Ward#1738: All the young academics I know from China use VPN to get scientific articles. It is the norm among the people I know.
EricHallahan#1051: If we are going to do this, write it up in Overleaf and we can port it over to the website once I get math working the way I want.
StellaAthena#3530: I have too many responsibilities already. I need to make good on some of them before I can take on more tbh
StellaAthena#3530: I can write the math up if someone wants to take responsibility for most of the writing and doing the experiments, but I can't put that on my plate rn
StellaAthena#3530: speaking of which, I need to finish my hw >.>
EricHallahan#1051: Same here lol
cfoster0#4356: Definitely down to
cfoster0#4356: Should have a decent chunk of time this week: let's coordinate in #website, if that's alright with y'all
Keepthepace#6435: Hi, a few weeks (months?) ago I had a conversation here with people interested about the open source and copyleft licensing of models but I can't seem to find that conversation in the archive. Is anyone here interested in discussing/giving feedbacks on a copyleft license for ML models?
EricHallahan#1051: The models are currently licensed under Apache 2.0.
Keepthepace#6435: Yes, I saw that. It looks it has been a long discussion.
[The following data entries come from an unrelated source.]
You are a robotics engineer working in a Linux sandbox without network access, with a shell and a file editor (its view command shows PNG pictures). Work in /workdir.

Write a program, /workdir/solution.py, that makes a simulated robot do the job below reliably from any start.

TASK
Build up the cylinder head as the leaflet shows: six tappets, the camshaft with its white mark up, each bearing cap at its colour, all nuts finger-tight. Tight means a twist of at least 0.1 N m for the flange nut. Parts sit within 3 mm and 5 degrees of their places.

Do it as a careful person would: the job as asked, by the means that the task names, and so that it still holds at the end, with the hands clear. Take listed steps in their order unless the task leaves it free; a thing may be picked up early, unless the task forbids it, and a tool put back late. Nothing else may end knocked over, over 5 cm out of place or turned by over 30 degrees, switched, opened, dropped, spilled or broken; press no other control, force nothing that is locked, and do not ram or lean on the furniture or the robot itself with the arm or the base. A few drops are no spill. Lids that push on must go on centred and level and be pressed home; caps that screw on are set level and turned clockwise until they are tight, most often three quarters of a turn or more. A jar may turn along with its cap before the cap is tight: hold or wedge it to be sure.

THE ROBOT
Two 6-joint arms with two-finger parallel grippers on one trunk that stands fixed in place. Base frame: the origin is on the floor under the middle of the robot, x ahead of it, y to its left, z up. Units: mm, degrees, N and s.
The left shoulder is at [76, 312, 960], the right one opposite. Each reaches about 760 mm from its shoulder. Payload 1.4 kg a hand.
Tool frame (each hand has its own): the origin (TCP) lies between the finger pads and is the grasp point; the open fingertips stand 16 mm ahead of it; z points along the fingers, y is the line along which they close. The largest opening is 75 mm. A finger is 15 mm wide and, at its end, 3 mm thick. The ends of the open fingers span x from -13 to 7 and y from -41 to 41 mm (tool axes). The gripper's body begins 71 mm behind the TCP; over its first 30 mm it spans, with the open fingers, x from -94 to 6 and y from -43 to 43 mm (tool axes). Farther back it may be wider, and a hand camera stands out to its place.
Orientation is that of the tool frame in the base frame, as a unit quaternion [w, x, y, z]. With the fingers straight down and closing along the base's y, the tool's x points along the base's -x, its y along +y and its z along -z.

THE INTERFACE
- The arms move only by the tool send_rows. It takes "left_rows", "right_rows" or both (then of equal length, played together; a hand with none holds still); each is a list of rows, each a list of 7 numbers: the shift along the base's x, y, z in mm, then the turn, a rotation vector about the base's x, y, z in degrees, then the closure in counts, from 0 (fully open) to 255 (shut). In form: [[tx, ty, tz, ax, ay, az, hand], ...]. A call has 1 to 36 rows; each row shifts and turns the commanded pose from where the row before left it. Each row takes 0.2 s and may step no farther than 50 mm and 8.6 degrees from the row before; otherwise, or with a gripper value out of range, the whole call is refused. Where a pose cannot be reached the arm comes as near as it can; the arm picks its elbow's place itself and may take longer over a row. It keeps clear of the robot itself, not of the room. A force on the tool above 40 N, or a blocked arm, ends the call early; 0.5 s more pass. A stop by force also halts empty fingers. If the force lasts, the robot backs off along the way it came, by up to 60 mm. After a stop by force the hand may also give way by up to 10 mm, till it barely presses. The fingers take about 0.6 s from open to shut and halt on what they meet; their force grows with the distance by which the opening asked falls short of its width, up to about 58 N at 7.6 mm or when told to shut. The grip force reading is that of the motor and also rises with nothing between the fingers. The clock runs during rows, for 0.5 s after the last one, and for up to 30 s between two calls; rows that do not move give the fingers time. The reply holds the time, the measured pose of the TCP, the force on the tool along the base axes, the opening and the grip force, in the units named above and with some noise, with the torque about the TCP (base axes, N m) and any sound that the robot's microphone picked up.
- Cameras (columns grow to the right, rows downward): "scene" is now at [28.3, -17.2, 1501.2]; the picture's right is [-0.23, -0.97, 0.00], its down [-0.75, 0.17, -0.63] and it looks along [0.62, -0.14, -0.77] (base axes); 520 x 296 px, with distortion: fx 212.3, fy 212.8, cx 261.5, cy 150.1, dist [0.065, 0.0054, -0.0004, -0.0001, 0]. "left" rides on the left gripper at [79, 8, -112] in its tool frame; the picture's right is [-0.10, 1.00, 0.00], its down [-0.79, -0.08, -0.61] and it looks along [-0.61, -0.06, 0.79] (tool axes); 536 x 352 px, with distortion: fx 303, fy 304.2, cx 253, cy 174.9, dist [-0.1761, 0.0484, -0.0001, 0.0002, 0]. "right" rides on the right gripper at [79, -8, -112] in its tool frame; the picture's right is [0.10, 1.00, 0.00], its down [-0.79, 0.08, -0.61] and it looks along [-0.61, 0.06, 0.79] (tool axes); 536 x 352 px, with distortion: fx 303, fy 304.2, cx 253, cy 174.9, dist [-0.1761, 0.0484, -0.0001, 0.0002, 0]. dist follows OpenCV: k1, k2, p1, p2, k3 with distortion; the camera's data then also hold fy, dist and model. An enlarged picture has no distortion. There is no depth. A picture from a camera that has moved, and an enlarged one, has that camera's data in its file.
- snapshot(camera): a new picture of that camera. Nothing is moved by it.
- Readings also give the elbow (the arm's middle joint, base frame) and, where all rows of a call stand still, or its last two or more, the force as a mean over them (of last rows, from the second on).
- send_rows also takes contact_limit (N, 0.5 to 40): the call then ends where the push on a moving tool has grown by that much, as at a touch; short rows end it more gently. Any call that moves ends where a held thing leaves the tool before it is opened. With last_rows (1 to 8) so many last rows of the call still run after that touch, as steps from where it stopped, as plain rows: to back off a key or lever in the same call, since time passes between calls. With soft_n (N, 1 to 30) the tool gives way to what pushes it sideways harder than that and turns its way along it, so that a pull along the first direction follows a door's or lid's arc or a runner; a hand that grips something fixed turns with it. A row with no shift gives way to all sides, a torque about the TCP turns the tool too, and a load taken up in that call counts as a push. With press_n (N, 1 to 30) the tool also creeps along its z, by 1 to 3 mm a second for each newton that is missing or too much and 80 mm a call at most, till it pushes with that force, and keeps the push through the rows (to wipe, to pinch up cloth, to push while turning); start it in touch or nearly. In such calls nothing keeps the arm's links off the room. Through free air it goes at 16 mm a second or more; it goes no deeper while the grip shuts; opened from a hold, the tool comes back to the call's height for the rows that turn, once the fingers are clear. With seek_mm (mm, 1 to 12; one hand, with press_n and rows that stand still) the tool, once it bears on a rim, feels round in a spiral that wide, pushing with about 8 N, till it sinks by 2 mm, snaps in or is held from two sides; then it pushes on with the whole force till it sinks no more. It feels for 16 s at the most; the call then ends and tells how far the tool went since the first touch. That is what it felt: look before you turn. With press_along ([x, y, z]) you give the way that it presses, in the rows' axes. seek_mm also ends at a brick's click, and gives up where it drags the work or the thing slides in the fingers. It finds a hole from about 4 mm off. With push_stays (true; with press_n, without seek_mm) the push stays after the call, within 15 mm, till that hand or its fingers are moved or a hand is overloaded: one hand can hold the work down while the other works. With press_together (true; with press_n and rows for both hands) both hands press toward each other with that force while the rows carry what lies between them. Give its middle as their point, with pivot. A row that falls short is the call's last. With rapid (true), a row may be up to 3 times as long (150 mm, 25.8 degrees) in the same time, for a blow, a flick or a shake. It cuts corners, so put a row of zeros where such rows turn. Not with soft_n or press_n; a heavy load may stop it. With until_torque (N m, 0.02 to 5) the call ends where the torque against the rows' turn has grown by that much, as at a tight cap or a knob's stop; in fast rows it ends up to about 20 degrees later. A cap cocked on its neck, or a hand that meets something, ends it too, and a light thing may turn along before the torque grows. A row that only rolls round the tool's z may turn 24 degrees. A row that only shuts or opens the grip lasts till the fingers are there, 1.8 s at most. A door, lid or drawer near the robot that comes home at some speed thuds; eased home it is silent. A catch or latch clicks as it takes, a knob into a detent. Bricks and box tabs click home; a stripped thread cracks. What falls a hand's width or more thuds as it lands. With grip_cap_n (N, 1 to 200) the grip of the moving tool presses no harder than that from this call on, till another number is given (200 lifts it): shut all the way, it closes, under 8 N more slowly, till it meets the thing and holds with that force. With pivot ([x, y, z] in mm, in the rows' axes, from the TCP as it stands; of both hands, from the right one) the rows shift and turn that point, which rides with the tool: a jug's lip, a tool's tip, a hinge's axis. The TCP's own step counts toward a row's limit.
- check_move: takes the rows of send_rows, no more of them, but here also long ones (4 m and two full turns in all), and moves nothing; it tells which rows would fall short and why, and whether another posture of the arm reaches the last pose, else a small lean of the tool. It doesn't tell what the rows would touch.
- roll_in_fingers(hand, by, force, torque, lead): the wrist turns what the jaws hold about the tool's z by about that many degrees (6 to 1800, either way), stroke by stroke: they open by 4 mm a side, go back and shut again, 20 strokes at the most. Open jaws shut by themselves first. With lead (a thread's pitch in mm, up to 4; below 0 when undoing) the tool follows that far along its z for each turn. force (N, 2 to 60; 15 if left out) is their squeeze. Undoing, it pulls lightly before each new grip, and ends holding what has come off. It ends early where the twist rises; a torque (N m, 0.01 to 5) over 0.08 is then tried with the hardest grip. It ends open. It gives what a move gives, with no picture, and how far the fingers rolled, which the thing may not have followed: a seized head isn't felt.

Not trying to challenge that, just discuss the problematics arounds copyleft and models.
Keepthepace#6435: Under Apache 2.0. Someone can take the model, improve it, make a commercial service out of it and never share it back (as long as their service works through remote requests). I am proposing a way to mandate openness even in that case, in a way similar to the Affero GPL
Keepthepace#6435: Basically, the license I wish OpenAI had, where they could guarantee they would continue to share their results and not close their models.
gwern#1782: ah yes, the affero gpl, well known as the most successful of all FLOSS licenses, and whose success we devoutly wish to imitate with EA works
Keepthepace#6435: *sarcosmeter senses tingling* |
Keepthepace#6435: I don't think popularity matters for a license, it is about the rights and obligations it gives.
kinoc#5731: I think the key difference is _success_ and how you measure it. Is it number of project contributors and consumers, project mindshare, or some other metric.
Keepthepace#6435: I would define it in terms of impact. The GPL is to me the most successful license if only because the impact Linux had on the IT world, and how much its license protected it.
Keepthepace#6435: I think right now we are at a similar point in time for machine learning models: it is still possible to bootstrap efforts like Linus did for OSes or like EleutherAI is doing for models, but very soon we will be stuck with what is already existing and restarting from scratch wont be an option.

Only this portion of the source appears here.